Si el suicidio es un derecho

En España, 3.600 personas de media al año se quitan la vida, lo que equivale a unas diez cada día

Como ya se ha citado en alguna ocasión, Albert Camus empieza su libro El mito de Sísifo afirmando que "no hay más que un problema filosófico verdaderamente serio: el suicidio. Creer que la vida vale o no vale la pena de ser vivida es responder a la cuestión fundamental de la filosofía. El resto de cuestiones… viene después". Los dioses habían castigado a Sísifo a elevar una piedra hasta lo alto de la montaña, piedra que volvía a caer de nuevo para otra vez ser levantada: es el triunfo de lo eternamente inútil y sin sentido. Sísifo había intentado engañarlos y de ahí la verdadera cuestión, el infinito problema, de si tiene sentido la vida o hay que abandonarla para siempre.

Normalmente se ha tratado el suicidio, y así se sigue haciendo, como un fenómeno social. En el libro de culto que el filósofo francés Emilio Durkheim dedicó al tema y que escribió después de estudiar miles de informes de otros tantos suicidios, tras definirlo con precisión científica y organizarlo en tres categorías (suicidios egoístas, altruistas y anómicos), lo considera como un indicador de determinadas sociedades. Durkheim, que en algún sentido los equipara a los divorcios, considera que estos reflejan al grado de anomía de un grupo social, entendiendo este concepto como una situación en la que se ha ido perdiendo el relato de la existencia y las normas han rebajado su trabazón. Unos dirían sociedad abierta e innovadora y, por tanto, resbaladiza como contraste con otra cerrada y tradicional. De todas maneras parece obligado recordar las cifras aireadas el otro día con ocasión del llamado Día Mundial de la Prevención del Suicidio: en España, 3.600 personas de media al año se quitan la vida, lo que equivale a unas diez al día, según los datos de la Organización Mundial de la Salud.
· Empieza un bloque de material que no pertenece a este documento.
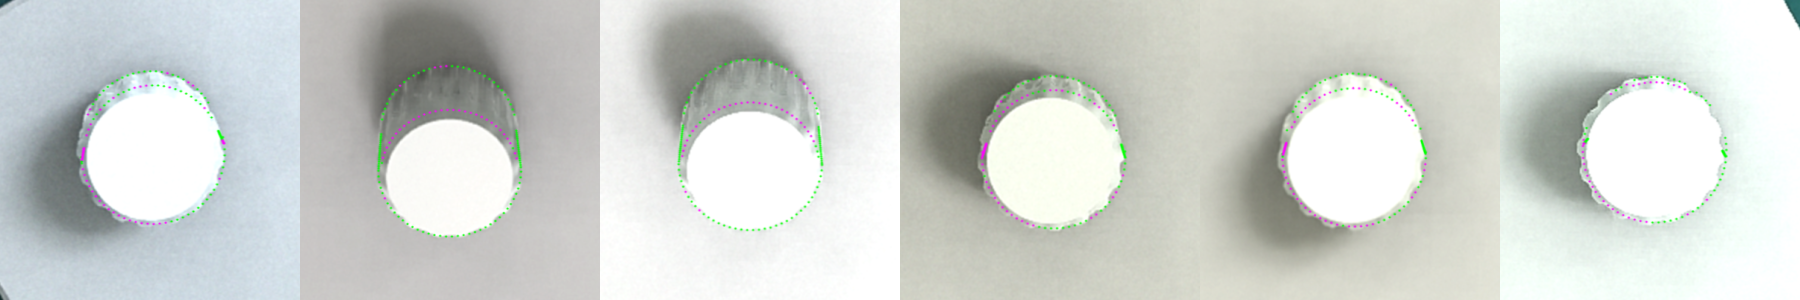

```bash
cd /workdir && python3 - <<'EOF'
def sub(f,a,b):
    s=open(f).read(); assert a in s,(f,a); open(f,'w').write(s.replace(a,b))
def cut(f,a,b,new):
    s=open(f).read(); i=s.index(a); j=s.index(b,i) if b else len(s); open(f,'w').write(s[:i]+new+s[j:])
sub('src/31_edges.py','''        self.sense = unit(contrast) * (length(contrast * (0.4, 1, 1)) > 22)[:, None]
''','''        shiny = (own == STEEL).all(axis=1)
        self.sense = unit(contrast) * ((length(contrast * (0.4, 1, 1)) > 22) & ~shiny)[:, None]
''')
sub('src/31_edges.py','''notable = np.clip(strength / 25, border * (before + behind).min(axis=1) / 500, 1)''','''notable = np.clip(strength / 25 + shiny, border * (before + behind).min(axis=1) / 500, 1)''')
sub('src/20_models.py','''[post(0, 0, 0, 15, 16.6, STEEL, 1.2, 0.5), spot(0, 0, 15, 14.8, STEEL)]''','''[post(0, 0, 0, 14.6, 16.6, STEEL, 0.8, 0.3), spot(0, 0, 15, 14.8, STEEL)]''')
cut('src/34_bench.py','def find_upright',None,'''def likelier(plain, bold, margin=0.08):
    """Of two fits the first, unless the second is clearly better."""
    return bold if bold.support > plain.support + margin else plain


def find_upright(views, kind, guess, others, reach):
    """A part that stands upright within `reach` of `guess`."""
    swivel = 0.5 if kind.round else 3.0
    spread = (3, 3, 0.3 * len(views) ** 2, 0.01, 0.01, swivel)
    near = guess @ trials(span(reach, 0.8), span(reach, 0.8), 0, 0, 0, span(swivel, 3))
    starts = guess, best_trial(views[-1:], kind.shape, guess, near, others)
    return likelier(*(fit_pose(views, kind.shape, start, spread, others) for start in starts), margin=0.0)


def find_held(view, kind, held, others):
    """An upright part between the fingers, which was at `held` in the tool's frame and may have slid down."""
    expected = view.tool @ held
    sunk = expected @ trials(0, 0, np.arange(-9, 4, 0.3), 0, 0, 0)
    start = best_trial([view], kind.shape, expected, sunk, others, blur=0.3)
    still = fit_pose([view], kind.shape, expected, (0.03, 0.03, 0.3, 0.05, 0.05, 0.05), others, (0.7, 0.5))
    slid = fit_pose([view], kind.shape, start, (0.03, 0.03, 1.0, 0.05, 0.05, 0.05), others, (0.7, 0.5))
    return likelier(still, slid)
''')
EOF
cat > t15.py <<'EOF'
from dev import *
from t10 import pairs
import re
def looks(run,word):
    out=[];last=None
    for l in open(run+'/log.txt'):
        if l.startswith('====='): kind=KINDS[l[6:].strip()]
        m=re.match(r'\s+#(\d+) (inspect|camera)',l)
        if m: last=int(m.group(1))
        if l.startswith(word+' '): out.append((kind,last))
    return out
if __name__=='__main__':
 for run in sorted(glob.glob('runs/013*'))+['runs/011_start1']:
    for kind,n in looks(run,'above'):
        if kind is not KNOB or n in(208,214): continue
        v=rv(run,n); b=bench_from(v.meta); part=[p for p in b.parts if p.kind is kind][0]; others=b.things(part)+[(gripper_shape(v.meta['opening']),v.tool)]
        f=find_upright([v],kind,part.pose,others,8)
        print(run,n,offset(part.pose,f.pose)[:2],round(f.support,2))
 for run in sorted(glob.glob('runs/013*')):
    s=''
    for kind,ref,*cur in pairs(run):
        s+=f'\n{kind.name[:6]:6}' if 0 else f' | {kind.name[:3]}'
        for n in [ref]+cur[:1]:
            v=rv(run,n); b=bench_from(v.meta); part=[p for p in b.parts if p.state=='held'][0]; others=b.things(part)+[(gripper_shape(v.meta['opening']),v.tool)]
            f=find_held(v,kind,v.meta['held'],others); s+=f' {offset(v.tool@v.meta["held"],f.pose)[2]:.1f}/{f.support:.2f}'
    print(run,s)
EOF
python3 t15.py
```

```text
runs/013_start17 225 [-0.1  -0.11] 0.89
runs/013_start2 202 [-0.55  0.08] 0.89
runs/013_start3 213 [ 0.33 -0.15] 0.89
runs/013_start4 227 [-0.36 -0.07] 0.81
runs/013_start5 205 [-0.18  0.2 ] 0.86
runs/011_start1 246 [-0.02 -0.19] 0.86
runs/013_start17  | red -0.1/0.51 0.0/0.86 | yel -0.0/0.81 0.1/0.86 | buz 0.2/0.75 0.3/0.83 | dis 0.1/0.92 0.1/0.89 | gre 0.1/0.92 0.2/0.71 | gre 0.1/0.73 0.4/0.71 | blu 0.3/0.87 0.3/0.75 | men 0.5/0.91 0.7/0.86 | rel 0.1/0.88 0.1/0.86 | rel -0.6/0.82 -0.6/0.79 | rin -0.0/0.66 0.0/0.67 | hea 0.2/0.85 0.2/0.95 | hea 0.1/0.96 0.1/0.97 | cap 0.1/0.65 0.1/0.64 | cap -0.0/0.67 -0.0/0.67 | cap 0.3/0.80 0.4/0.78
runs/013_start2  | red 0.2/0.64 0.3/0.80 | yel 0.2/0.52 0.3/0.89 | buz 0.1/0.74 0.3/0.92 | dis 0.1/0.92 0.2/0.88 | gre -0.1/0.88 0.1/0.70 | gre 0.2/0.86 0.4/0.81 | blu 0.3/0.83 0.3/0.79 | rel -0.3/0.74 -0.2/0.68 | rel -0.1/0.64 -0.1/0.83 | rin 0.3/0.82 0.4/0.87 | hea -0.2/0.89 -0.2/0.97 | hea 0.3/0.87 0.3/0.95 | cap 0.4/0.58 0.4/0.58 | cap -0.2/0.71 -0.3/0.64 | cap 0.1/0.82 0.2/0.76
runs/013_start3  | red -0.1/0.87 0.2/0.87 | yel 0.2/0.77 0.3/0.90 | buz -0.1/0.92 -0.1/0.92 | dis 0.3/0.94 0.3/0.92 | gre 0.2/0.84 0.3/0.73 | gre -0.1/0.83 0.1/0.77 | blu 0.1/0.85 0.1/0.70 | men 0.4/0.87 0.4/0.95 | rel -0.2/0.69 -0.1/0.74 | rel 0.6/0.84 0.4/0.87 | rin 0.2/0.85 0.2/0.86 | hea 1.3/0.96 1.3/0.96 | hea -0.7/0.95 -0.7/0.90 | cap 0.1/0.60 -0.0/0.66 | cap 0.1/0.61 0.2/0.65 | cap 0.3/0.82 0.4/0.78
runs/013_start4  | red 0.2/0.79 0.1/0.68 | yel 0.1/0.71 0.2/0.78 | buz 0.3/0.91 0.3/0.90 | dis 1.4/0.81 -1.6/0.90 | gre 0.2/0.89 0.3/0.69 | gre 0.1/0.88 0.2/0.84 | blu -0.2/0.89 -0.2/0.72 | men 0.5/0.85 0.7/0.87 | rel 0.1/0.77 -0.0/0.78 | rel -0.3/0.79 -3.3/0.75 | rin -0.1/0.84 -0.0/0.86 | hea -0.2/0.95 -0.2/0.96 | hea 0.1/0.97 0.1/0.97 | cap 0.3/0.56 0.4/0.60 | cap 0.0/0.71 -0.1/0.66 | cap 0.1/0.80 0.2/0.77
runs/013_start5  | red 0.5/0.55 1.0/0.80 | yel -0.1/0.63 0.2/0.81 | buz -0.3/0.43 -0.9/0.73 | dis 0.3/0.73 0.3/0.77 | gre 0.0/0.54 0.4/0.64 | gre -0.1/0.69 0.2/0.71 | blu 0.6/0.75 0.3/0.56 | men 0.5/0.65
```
Pero cuando, en la fábula, la terrible convulsión hizo caer en su lecho a madame Bovary; en la leyenda, Diógenes se desplomó muerto tras contener la respiración, o cuando, en la realidad, Stefan Zweig y su mujer bebieron el veneno, es obvio que algo personal se ha roto. Y se ha quebrado cuando la aporía, la no-salida de la situación o el afán salvador se apodera del corazón del protagonista. Es entonces cuando vale la terrible doble cuestión: el enfrentamiento solitario del individuo ante su destino y la pregunta, tan inquietante como el vacío, de si el suicidio sea un derecho humano personal. Porque, de ser así, muchas cosas cambiarían.